И вывалил в люк сгущёнку, взводному «Яву», а остальным целую гору «Охотничьих». Все радостно засуетились:
– Валерка, гад!
– Удрал-таки, вырвался?
– Отыскал?
У него всегда и для всех что-нибудь находилось: сгущёнка, сигареты или просто привет. Такой уж он был человек, – приветливый. А Голованову прихватил письмо. Показал краешком «авиа»:
– Танцуй!
Сам же за него на броне станцевал и рухнул в люк, куда его утащили за ноги рассказывать новости. Все завистливо застонали:
– О-о-о!..
Помучили для порядка и письмо через час отдали. Но Голованов своим счастьем делиться не стал, потому что не такой был человек, а наоборот, – застёгнутый, как бронежилет. Говорил мало, думал много и писем вслух никогда не читал. А хотелось. Всех давно уже разбирало, почему другим уже через полгода писать перестали, а ему нет? И писали ему на зависть часто, всегда одним и тем же почерком и, очевидно, о чём-то важном, потому что он после этого ходил загадочный и серьёзный.

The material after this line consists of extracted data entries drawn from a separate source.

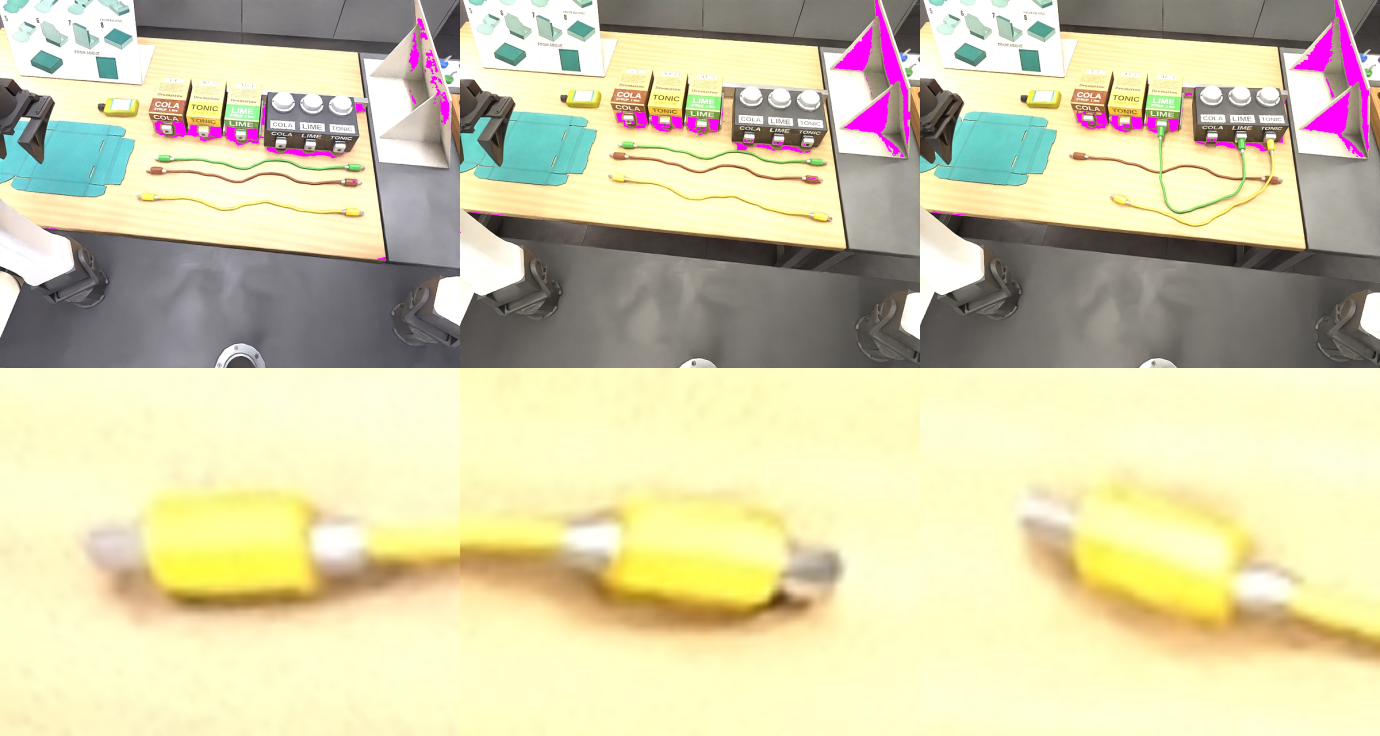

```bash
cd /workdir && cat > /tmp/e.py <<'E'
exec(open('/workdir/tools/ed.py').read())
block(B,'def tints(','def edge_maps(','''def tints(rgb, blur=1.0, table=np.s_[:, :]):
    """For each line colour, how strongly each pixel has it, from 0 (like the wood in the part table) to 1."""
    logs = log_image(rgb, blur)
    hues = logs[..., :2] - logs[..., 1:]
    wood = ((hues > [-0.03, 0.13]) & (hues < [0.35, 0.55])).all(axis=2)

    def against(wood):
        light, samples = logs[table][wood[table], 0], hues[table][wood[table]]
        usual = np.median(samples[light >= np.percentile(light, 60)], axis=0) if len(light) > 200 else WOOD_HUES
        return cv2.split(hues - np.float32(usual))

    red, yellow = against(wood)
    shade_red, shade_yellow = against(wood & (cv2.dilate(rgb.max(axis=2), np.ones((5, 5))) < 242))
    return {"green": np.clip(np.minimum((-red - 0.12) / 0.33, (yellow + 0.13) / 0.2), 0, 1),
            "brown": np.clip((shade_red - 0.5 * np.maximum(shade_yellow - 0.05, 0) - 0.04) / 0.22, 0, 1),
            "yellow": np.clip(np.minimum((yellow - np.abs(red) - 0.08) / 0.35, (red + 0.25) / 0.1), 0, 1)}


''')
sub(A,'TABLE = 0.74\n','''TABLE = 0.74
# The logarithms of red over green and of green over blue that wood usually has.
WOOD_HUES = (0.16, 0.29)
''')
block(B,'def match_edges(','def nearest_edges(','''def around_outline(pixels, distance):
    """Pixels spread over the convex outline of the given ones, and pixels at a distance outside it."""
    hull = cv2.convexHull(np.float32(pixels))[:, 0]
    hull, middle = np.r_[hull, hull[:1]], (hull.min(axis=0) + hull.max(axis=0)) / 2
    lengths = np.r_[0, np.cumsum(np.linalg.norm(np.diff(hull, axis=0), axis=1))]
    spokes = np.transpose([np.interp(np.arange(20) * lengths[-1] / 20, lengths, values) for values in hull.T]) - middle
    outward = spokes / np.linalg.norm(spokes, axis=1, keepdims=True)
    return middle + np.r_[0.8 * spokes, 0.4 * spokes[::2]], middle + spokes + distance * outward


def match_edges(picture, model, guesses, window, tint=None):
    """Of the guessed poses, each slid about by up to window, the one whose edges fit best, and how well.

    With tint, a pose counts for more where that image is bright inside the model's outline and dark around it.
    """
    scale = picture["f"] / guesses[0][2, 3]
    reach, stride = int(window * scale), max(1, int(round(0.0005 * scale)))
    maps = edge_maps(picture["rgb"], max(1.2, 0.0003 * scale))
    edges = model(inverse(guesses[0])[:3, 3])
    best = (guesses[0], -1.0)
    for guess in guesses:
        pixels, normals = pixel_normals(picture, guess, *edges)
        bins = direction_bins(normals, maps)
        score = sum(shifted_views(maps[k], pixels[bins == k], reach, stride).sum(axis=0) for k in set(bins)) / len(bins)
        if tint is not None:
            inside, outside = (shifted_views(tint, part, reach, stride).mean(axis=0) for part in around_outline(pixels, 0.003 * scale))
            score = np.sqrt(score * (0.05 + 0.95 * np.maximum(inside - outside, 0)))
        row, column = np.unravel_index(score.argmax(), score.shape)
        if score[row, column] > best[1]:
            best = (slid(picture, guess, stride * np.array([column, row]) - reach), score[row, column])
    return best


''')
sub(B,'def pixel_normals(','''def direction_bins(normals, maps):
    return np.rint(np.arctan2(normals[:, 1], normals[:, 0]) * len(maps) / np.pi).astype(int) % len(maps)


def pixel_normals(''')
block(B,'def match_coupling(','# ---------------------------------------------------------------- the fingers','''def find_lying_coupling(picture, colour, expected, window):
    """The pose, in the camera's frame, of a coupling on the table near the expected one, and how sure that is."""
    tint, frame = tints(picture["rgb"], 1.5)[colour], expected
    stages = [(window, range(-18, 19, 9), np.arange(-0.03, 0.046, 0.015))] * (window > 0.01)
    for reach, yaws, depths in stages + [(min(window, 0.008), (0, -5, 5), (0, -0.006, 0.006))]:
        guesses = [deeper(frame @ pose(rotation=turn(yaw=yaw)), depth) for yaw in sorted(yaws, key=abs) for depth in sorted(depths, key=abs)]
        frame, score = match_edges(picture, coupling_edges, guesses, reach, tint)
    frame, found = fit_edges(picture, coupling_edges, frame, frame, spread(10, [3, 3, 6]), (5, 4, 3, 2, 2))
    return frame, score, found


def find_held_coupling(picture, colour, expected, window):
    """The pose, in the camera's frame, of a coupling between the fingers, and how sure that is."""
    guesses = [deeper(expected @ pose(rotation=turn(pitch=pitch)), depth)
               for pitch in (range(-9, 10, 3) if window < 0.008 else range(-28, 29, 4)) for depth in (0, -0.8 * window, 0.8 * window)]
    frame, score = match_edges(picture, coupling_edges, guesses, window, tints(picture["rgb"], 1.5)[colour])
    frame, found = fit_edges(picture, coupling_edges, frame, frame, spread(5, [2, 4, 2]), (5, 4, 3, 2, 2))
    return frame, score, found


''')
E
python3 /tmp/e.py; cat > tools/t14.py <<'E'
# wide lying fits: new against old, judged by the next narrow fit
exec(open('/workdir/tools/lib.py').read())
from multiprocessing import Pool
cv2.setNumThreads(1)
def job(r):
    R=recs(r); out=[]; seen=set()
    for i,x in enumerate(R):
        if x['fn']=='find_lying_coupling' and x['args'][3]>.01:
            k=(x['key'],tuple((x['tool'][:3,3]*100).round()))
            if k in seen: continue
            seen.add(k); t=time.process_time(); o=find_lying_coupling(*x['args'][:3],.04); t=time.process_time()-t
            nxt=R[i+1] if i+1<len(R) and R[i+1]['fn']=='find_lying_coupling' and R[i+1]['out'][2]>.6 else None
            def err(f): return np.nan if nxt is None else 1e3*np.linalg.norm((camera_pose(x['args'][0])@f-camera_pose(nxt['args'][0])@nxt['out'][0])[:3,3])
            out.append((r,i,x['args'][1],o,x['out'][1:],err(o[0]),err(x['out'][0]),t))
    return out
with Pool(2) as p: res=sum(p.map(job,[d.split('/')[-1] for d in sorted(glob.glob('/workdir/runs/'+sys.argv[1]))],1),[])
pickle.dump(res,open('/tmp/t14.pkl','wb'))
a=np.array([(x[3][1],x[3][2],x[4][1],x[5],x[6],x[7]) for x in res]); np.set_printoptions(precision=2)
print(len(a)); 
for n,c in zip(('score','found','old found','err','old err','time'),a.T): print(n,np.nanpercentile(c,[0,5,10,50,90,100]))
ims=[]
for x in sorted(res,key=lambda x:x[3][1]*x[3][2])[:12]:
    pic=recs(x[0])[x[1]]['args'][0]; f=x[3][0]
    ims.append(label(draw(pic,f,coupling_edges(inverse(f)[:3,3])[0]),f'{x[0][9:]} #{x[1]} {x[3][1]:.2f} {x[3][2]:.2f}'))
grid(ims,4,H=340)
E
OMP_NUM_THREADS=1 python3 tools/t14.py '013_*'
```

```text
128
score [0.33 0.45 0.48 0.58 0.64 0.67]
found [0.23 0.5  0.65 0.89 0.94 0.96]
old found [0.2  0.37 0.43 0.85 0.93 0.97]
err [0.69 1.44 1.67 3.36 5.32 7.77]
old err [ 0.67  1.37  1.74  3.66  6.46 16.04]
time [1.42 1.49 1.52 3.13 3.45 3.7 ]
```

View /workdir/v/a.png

И что характерно, всегда «авиа», всегда на роскошной бумаге, и благоухала эта бумага так, что принюхиваться к ней сбегались всем батальоном, и с изумлением убеждались, – духи. И каждый раз спорили, что вот это письмо – последнее. Но проходила неделя, и почтари уже с КПП кричали:
– Голованову!
Сгущёнку проигрывали из-за него ящиками и систематически приставали:
– Ну, прочитай, что тебе!.. Ну, тогда про себя, а мы просто на твою морду смотреть будем!
Но ни на морду, ни намекнуть Голованов не соглашался, потому что при других стеснялся даже про себя.
– Вот и сейчас сунул конверт под бронежилет и от смущения скомандовал:
– Пасите зелёнку, ироды! Дувалы пошли.
Хотя командовать не любил, да и лычками особо не вышел. Всего и старшего, что стрелок. Глянул искоса на смешливые рожи и в надежде на виноградник замкнул. В колонне уже вовсю высвобождали под виноград патронные цинки и предвкушали, каким получится из него вино. Миносян утверждал, что красным. Но тут сапёры впереди завозились и встревожено закричали:
– Назад подавай! Назад!
И земля у них под ногами неожиданно поднялась. Слева грохнул крупным калибром откос, справа треснула мелко «зелёнка», и закипело.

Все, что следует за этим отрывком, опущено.